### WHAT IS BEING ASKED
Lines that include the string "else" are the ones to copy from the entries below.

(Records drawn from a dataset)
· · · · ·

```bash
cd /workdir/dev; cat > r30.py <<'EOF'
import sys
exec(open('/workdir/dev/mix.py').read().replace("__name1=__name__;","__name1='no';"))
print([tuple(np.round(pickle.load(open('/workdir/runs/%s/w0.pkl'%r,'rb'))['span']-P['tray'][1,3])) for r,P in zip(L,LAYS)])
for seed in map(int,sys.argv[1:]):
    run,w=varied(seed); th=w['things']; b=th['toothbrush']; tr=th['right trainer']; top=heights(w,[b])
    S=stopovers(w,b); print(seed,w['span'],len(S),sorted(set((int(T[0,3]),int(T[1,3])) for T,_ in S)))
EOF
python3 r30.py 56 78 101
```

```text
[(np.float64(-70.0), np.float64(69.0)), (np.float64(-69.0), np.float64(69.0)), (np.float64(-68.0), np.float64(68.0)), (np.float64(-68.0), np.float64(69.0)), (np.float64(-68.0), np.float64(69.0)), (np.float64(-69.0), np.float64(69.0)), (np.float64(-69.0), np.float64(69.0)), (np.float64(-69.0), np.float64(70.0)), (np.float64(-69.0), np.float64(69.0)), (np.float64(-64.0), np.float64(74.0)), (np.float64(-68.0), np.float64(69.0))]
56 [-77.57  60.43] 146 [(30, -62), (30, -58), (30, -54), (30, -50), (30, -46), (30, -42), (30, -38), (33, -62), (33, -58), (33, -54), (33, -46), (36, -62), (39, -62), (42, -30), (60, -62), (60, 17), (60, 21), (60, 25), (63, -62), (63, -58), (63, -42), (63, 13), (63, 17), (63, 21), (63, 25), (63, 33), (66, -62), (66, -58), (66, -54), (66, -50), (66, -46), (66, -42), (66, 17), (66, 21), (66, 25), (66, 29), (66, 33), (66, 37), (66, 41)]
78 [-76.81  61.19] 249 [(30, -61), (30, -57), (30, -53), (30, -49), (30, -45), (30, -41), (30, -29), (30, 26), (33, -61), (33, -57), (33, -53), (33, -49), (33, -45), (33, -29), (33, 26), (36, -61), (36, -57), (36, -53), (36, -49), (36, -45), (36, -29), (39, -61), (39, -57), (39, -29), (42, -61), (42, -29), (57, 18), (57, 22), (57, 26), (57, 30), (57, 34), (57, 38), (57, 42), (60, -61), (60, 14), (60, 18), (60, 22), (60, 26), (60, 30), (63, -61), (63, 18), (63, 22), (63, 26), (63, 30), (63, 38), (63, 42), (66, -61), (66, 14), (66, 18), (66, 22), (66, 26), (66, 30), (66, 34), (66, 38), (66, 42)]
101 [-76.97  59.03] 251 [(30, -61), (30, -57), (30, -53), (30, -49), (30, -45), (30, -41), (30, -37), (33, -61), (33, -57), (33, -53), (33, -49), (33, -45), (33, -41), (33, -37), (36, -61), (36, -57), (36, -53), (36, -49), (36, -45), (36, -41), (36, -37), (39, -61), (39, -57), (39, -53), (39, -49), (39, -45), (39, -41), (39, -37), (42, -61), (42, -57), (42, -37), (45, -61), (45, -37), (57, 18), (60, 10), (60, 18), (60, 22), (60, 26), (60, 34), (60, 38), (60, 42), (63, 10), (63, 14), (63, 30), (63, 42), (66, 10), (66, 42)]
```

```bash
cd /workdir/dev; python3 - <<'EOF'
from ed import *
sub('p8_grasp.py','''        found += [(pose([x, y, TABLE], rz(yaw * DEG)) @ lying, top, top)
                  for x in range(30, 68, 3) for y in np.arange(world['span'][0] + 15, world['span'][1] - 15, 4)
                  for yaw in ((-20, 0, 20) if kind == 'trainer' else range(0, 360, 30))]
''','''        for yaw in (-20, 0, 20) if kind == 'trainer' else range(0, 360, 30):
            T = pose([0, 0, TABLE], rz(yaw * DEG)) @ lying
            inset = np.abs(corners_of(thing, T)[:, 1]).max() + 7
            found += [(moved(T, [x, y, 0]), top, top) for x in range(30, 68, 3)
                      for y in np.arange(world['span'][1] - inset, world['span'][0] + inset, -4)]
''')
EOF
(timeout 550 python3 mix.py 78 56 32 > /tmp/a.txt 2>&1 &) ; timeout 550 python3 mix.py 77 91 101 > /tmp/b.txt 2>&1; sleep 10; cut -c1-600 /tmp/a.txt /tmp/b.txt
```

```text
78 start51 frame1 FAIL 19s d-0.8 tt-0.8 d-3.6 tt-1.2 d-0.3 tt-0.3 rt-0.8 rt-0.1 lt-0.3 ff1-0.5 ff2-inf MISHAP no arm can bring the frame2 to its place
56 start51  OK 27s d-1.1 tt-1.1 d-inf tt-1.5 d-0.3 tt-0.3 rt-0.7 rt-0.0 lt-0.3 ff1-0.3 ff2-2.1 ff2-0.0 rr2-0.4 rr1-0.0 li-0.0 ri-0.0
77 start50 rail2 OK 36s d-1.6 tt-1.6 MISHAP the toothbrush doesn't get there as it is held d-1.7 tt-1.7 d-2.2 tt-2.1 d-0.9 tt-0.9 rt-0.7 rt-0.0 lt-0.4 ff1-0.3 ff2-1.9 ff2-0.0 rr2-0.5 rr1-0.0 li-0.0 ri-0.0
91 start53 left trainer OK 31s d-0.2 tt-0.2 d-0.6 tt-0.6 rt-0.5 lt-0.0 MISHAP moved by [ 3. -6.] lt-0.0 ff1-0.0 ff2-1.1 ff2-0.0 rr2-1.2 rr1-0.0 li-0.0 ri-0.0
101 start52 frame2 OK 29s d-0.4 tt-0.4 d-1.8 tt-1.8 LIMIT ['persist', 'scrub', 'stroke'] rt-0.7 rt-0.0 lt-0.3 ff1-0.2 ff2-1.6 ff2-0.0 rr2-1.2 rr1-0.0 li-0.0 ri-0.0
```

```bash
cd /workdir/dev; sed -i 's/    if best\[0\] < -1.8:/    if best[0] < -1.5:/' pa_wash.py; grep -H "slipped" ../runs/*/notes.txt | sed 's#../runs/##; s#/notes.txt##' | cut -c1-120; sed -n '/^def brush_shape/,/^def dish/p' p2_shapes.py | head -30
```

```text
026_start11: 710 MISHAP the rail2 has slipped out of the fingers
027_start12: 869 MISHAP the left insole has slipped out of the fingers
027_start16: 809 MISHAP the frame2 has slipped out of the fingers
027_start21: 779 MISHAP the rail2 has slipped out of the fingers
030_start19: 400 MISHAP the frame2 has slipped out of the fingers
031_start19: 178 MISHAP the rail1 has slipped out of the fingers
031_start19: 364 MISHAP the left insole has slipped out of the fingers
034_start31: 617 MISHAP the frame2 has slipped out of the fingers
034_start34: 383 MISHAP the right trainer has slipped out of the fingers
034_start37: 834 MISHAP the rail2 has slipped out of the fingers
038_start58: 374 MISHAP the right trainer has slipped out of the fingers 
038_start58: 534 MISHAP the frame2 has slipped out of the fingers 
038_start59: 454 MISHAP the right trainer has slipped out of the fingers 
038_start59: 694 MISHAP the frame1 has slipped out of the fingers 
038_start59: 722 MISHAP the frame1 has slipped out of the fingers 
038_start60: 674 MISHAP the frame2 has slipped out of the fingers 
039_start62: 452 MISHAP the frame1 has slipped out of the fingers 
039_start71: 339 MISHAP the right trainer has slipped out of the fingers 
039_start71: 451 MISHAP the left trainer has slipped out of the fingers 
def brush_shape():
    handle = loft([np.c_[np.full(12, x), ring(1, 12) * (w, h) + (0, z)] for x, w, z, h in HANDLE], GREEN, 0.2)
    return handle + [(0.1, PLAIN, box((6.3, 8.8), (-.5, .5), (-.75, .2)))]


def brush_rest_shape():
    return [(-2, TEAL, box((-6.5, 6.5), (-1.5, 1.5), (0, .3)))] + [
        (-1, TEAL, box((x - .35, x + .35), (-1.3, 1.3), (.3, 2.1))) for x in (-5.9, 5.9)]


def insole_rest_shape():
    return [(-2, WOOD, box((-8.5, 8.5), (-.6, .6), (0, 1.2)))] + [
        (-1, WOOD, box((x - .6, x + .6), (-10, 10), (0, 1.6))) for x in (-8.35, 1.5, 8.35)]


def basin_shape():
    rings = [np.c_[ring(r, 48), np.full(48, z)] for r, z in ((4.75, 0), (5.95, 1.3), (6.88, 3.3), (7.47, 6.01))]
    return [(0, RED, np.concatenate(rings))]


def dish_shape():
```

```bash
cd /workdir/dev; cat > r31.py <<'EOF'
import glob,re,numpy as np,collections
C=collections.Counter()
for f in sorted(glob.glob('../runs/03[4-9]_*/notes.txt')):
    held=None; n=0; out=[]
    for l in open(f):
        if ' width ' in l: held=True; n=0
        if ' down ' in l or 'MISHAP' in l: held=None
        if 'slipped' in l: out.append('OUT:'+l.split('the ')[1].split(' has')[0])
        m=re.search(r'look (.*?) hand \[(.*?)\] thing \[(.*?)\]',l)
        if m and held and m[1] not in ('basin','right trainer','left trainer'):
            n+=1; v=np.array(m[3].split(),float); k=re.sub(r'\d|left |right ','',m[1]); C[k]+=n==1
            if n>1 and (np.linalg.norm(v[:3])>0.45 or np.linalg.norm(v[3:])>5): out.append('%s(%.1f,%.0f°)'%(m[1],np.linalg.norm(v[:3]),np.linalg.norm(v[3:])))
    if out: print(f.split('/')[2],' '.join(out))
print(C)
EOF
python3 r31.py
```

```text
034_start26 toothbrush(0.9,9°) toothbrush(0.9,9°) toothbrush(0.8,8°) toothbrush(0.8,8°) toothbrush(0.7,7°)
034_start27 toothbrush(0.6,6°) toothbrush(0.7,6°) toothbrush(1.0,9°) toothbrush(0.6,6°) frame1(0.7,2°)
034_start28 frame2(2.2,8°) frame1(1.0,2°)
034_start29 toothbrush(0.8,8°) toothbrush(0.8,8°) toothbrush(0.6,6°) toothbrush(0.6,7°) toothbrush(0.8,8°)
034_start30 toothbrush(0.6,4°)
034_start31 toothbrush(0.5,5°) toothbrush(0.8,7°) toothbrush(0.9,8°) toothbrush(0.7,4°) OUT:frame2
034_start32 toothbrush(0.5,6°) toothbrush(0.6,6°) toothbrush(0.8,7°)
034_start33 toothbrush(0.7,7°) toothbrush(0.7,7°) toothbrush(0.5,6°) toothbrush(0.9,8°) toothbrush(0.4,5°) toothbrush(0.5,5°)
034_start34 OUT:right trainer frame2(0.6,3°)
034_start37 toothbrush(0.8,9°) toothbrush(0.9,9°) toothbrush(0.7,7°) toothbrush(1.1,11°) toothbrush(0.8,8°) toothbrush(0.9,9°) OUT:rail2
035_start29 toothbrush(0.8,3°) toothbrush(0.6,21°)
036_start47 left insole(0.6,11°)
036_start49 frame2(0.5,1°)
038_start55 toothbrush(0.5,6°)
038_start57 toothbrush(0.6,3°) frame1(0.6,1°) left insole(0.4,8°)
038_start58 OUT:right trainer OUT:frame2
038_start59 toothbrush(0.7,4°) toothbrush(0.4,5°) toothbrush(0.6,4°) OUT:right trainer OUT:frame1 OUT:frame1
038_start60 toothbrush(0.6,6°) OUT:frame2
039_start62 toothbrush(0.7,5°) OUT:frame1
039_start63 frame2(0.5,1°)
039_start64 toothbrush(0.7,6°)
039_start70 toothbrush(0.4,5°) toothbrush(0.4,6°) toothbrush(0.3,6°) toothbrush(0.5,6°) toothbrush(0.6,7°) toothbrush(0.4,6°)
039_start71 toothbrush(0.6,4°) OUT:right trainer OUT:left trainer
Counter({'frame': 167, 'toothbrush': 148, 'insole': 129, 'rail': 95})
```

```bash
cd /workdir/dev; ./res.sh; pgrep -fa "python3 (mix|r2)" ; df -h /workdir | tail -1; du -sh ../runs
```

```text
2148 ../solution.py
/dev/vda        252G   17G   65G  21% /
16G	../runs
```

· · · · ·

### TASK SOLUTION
                  for yaw in ((-20, 0, 20) if kind == 'trainer' else range(0, 360, 30))]
''','''        for yaw in (-20, 0, 20) if kind == 'trainer' else range(0, 360, 30):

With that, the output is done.